Fortuitous, you say? More like miraculous. Never before or since have I felt more optimistic than at the outset of that estimating job. No more sleepless nights. In fact, after a week’s worth of pleasant effort, I was sleeping so soundly at night I barely woke up to the sound of a rooster crowing. Had I overslept? I glanced at the clock; it was midnight on the dot. Now I’m not superstitious (well, maybe sortastitious), but everyone knows that a rooster crowing at midnight is the Queen Mother of bad omens. No matter, my newfound confidence eclipsed any possible foreboding, and I went right back to sleep.


Barely recalling that incident, I pressed on with my work, as my self-assurance increased by the day. I even made it a daily habit of calling the GC’s precon manager and chatting him up—not to address any ambiguities, but to flaunt my superior grasp of the details. We even got familiar enough to trade a few anecdotes and some family facts. So when bid day finally rolled around you can imagine my surprise when I phoned my GC counterpart to discuss my proposal, and my call went immediately to voice mail. After several fruitless follow-up attempts I had to conclude that my GC had gone into a typical post-bid silent running mode.


But soon, doubt set in. I began to run any number of fantastically fatal scenarios through my already work-addled brain. Is this dreaded silence a kind of stifled laughter at some outrageous oversight? Perhaps my counterpart on the GC side is pondering how best to exploit my monstrous mistake. I try to call him again to allay my fears, but to no avail. Good thing. In a panic, I almost displayed an unfounded lack of confidence in my bid.

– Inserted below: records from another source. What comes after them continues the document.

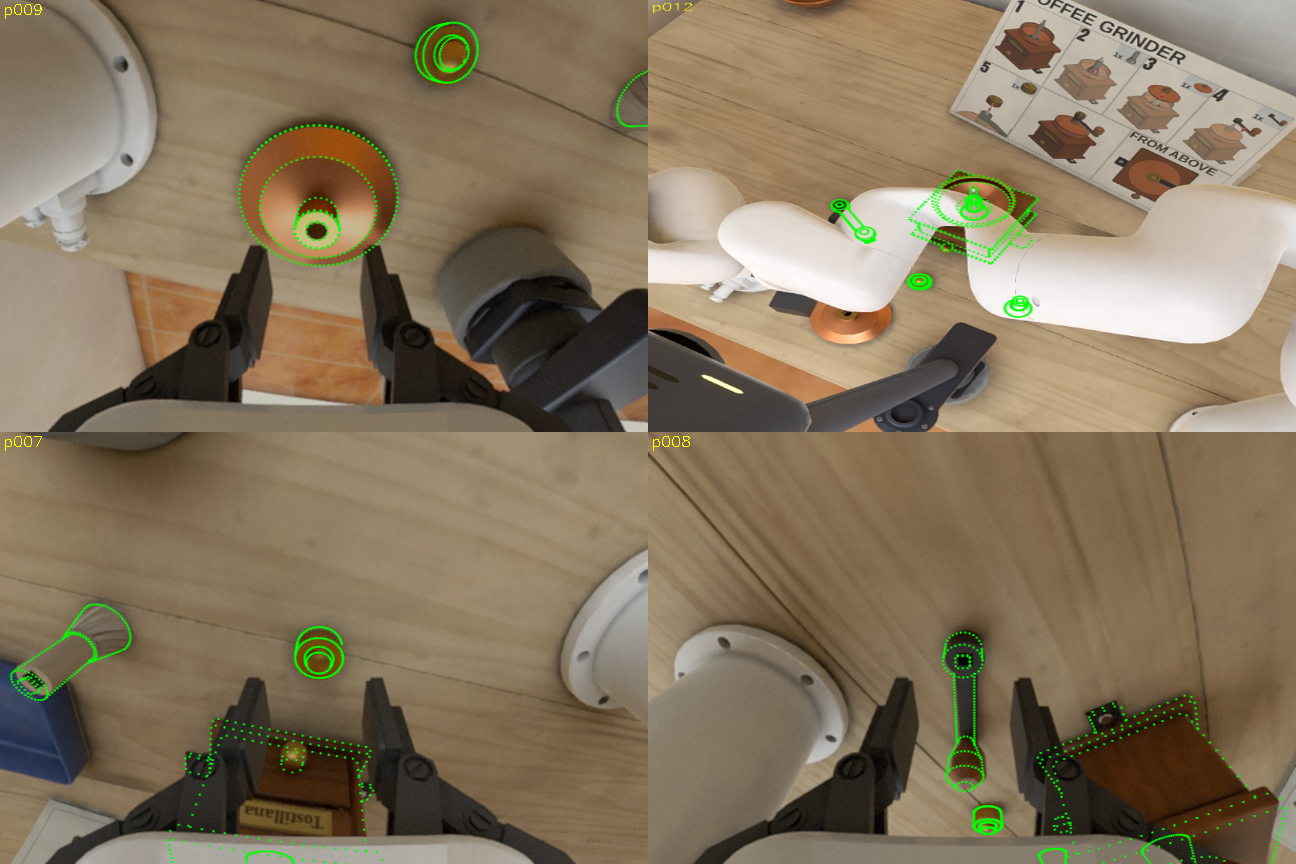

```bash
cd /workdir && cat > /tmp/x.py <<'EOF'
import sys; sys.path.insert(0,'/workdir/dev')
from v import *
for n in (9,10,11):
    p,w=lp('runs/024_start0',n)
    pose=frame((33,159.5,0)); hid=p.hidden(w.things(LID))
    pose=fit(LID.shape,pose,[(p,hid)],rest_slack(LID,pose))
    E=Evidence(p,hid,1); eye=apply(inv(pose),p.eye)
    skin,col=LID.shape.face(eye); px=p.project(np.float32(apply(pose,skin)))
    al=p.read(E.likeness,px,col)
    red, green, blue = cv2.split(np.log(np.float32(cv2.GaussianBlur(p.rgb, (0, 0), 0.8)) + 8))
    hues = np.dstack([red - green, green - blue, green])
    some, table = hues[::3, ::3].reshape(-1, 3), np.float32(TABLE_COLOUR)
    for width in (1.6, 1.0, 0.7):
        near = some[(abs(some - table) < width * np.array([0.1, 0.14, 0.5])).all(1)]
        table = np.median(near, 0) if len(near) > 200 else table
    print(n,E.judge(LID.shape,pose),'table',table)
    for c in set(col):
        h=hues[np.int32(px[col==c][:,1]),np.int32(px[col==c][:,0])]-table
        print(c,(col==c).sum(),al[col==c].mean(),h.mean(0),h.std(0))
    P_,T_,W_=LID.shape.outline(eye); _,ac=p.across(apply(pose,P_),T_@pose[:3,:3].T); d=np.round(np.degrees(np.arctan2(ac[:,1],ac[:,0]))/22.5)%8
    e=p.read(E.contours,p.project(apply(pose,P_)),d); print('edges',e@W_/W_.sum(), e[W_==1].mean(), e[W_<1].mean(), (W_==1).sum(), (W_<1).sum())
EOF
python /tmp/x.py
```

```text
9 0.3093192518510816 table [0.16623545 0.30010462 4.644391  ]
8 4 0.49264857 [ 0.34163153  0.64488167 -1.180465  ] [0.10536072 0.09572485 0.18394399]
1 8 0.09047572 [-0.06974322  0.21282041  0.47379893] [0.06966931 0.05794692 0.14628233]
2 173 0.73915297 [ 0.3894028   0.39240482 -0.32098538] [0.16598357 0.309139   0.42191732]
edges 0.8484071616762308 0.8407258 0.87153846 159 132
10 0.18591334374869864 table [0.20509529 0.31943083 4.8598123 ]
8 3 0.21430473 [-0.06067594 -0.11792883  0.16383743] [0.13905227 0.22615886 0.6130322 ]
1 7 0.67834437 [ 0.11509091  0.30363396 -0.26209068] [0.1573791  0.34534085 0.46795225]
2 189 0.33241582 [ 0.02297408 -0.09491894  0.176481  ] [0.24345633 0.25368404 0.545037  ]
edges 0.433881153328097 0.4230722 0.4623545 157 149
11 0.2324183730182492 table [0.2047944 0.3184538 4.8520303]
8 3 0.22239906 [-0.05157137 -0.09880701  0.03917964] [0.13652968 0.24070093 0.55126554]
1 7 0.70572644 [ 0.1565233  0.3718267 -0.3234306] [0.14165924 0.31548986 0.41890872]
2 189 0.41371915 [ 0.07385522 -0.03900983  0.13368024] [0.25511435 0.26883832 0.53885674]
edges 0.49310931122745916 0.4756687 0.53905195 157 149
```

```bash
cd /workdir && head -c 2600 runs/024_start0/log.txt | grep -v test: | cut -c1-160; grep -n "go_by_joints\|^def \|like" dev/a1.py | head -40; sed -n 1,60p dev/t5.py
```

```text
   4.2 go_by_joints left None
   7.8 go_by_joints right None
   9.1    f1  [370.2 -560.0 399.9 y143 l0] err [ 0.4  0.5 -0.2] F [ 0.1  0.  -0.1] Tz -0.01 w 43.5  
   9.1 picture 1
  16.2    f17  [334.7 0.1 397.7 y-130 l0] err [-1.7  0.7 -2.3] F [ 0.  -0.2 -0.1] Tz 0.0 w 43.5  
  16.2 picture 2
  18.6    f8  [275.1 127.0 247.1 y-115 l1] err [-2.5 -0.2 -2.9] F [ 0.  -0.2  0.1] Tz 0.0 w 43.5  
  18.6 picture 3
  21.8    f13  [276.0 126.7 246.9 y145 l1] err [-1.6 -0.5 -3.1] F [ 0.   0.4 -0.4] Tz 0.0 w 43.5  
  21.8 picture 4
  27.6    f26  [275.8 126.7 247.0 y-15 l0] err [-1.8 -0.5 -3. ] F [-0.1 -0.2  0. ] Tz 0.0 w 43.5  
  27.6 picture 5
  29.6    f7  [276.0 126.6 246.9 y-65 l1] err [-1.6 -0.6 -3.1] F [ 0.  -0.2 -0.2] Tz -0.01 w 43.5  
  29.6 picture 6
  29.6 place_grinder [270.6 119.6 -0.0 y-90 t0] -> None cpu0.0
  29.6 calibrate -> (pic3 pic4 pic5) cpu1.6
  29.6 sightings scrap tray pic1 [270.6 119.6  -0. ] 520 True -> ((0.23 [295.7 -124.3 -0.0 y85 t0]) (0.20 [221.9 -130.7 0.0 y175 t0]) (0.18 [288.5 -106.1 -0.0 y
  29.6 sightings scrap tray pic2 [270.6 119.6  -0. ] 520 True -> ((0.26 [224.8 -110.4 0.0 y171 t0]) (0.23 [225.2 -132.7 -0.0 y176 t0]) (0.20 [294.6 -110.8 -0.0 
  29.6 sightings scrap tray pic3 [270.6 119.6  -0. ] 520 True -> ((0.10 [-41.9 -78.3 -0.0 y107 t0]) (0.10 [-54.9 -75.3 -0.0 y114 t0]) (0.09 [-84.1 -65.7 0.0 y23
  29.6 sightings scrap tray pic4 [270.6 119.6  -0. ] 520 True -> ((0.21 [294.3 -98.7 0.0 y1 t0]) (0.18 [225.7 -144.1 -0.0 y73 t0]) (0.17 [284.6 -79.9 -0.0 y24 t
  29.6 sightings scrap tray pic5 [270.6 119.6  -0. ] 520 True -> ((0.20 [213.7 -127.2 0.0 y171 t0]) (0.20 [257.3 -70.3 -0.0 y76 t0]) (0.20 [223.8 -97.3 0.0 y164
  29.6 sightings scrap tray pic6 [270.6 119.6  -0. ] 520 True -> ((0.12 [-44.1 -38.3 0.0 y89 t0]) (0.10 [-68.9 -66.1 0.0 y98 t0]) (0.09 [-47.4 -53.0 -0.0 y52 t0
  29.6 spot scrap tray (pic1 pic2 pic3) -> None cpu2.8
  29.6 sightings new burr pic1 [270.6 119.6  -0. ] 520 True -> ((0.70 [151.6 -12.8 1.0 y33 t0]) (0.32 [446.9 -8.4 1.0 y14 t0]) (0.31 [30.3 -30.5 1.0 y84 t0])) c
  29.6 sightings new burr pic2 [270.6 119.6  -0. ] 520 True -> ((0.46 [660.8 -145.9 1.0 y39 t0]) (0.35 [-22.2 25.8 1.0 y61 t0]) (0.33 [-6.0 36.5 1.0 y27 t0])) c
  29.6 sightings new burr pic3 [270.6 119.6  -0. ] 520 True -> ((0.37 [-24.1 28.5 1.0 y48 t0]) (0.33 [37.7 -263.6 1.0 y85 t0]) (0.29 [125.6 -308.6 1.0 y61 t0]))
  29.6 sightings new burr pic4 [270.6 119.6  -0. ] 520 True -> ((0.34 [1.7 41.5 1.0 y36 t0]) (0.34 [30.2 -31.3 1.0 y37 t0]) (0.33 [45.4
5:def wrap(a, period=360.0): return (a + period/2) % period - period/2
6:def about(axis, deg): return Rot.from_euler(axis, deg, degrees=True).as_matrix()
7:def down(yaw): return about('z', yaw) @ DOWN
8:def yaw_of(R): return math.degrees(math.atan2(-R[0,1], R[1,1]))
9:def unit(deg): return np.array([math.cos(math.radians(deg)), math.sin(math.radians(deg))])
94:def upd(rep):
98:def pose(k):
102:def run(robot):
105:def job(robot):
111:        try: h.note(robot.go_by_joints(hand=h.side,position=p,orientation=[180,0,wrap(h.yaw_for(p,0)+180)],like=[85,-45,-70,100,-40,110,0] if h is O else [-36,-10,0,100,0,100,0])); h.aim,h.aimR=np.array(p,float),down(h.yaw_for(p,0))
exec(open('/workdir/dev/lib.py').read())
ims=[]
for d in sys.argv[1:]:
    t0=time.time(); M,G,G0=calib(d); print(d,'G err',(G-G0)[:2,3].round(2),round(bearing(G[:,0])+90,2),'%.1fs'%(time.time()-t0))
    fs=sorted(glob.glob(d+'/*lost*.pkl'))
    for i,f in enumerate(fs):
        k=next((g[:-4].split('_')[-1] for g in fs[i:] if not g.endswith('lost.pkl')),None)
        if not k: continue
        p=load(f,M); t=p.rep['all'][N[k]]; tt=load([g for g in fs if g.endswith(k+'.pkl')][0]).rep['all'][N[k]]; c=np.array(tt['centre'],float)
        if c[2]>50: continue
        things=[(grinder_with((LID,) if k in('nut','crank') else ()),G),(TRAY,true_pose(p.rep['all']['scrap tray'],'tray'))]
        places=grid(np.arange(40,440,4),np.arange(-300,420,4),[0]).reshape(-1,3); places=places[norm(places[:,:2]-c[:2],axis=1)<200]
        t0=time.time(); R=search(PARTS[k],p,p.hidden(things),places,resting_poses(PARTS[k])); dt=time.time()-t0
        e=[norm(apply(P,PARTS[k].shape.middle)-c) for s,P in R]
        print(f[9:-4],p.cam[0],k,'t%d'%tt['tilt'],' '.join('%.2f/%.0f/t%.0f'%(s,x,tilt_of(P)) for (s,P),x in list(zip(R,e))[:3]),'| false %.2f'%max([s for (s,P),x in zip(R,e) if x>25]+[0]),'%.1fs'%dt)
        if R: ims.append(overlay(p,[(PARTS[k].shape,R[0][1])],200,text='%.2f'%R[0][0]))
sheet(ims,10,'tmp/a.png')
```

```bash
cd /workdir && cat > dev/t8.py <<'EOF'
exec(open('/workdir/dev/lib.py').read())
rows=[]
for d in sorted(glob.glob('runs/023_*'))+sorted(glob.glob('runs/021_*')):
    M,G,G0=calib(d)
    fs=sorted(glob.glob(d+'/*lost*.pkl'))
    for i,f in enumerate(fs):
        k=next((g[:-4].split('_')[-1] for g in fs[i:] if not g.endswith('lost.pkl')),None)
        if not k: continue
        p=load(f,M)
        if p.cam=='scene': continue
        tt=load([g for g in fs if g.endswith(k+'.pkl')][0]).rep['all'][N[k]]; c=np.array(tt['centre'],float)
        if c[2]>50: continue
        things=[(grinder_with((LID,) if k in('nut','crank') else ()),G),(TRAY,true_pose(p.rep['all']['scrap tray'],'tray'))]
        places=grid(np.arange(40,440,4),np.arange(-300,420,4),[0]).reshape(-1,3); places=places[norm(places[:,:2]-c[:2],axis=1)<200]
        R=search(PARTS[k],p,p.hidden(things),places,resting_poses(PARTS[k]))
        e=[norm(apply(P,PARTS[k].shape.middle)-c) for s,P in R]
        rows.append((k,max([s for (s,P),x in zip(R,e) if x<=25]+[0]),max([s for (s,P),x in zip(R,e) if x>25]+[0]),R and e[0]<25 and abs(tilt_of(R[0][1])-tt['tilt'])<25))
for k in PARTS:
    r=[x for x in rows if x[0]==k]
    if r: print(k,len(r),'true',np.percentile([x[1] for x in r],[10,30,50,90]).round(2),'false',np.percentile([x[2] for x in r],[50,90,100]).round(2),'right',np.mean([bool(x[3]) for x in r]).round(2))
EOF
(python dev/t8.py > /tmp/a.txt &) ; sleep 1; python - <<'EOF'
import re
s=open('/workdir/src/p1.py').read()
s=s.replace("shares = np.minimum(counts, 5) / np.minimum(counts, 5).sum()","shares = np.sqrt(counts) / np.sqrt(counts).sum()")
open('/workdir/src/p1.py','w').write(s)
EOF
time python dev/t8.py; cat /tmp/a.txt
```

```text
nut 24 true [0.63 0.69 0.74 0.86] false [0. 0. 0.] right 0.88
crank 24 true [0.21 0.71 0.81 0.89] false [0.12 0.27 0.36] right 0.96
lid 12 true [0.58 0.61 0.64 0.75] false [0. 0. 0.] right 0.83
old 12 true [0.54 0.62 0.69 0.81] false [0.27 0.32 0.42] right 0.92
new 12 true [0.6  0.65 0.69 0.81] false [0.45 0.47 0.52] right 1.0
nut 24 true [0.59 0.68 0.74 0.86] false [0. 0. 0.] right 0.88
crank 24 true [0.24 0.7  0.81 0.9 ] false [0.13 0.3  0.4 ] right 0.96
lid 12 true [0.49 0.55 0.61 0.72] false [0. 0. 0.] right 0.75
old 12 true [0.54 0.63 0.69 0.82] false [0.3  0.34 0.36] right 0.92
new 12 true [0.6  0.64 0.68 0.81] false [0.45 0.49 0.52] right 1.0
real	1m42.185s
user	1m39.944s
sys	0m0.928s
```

I leave an innocuous voice mail message and take up the next bid challenge, which soon eclipses my irrational fear, and I let the whole thing lie for a couple of days.


But then, after a few days of no returned phone calls, a creeping anxiety once again began to scribble messages of doubt onto the back pages of my mind. The deafening silence, now combined with a weakening grasp of the particulars that comes with time, has kindled some new subconscious misgivings. I woke up in the middle of the night recalling some assumption that I made on a vague but critical detail that I should have researched better. After a restless night, I revisited the bid in the morning to find that my most recent misgivings were more a consequence of our waning familiarity with the details than any gaping oversight.


Another week went by. Just when my knowledge of the particulars on this job had ebbed to its lowest, the silence was suddenly broken by a phone call from my friendly GC. His tone was uncharacteristically glum, which was puzzling because he was in the process of telling me that I had a good number that he took to the owner. That’s when the other shoe hit the floor: The owner was pulling the plug on the project—putting it on hold indefinitely, as the total package had apparently exceeded his budget. We commiserated for a moment before hanging up. I should have known better—luck has always been a fair weather friend.


“Damn that rooster,” I muttered to myself.


Vince Bailey is an estimator/project manager working in the Phoenix area.